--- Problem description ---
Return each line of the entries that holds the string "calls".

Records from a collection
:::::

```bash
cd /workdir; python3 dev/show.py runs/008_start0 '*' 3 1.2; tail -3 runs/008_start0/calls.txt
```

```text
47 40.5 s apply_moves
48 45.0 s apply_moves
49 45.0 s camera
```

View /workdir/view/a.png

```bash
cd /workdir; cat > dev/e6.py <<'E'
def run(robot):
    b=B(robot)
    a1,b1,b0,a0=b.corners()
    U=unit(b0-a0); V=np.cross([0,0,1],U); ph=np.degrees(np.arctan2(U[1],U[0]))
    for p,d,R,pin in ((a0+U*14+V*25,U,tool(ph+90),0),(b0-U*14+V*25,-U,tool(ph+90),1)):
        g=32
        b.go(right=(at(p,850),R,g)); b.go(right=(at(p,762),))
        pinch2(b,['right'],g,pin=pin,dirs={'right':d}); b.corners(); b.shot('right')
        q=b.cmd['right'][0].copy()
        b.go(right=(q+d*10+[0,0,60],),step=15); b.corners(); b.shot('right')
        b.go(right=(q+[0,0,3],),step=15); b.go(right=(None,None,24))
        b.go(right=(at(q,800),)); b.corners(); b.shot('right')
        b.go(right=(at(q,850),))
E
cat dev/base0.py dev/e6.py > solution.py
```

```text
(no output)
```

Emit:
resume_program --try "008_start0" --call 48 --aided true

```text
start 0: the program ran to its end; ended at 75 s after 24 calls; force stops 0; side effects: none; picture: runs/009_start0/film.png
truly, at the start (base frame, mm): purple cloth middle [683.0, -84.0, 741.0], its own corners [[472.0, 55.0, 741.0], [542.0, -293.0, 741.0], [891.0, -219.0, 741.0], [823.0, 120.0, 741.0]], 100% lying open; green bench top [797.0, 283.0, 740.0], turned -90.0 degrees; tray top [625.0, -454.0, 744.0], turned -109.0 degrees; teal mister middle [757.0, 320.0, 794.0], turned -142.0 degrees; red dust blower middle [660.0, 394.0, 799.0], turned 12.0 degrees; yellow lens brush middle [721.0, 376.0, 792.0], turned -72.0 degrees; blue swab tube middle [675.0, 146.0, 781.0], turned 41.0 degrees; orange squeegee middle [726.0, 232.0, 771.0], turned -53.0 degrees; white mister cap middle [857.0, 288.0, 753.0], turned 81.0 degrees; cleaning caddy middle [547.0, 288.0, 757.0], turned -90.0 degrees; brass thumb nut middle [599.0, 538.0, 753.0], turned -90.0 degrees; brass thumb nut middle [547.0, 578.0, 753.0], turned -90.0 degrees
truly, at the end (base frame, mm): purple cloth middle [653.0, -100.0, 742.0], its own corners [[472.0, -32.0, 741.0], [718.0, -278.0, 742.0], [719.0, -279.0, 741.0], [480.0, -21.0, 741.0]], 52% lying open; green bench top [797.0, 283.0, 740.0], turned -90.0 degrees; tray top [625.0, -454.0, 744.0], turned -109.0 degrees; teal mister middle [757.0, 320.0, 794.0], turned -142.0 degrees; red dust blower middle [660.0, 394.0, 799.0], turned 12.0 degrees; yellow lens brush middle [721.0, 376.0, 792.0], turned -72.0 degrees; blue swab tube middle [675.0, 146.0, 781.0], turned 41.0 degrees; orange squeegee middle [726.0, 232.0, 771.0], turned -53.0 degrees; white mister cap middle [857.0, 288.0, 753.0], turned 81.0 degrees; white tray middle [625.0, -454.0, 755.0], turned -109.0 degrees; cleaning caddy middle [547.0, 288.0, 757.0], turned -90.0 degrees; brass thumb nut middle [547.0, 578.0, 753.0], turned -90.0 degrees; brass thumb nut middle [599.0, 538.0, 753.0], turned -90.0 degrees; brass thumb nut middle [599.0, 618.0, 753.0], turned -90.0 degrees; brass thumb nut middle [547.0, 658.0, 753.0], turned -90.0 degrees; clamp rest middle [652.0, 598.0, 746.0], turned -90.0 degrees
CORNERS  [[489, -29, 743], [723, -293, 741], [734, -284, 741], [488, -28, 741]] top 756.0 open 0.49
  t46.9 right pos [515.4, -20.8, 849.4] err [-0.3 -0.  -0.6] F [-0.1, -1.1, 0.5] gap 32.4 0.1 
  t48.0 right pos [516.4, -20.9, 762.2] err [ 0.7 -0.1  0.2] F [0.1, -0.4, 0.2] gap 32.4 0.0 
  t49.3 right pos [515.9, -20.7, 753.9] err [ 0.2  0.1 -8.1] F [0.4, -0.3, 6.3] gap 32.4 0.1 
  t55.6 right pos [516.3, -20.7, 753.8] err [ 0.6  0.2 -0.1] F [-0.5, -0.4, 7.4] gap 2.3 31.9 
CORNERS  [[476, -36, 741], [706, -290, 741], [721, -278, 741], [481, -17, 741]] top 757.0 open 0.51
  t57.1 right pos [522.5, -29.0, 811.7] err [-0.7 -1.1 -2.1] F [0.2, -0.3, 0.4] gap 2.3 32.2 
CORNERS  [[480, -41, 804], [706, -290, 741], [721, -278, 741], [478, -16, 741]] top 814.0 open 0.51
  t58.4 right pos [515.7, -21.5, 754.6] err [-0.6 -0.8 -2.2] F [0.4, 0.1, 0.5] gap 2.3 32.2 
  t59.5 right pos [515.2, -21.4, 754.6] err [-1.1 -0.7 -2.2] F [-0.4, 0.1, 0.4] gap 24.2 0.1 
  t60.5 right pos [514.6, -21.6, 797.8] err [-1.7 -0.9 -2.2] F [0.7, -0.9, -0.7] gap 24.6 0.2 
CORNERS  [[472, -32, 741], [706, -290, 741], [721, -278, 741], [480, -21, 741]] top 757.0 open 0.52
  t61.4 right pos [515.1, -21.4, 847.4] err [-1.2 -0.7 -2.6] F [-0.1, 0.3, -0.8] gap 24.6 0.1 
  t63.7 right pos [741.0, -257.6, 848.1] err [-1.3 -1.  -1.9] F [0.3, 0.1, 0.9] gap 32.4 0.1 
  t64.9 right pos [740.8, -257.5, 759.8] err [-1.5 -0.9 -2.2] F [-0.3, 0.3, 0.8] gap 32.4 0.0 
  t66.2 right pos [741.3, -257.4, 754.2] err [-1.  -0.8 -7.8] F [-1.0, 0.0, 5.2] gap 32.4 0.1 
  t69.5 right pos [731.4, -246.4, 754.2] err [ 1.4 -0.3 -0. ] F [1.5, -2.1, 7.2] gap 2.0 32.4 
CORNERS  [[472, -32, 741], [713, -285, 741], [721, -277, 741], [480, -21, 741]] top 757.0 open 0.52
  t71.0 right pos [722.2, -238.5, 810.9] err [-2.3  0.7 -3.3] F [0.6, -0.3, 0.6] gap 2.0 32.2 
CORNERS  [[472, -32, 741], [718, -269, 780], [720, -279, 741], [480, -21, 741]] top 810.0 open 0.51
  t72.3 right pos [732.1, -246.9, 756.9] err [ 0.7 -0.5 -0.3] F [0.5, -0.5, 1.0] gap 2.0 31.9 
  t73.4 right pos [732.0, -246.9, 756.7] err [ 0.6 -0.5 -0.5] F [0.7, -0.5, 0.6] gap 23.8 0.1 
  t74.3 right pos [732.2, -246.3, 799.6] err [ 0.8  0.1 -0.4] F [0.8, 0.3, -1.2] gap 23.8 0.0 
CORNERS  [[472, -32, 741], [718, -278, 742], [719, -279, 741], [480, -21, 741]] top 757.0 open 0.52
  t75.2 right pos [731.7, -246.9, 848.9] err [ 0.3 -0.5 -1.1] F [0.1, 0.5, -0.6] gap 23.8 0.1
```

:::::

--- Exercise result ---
cd /workdir; python3 dev/show.py runs/008_start0 '*' 3 1.2; tail -3 runs/008_start0/calls.txt
start 0: the program ran to its end; ended at 75 s after 24 calls; force stops 0; side effects: none; picture: runs/009_start0/film.png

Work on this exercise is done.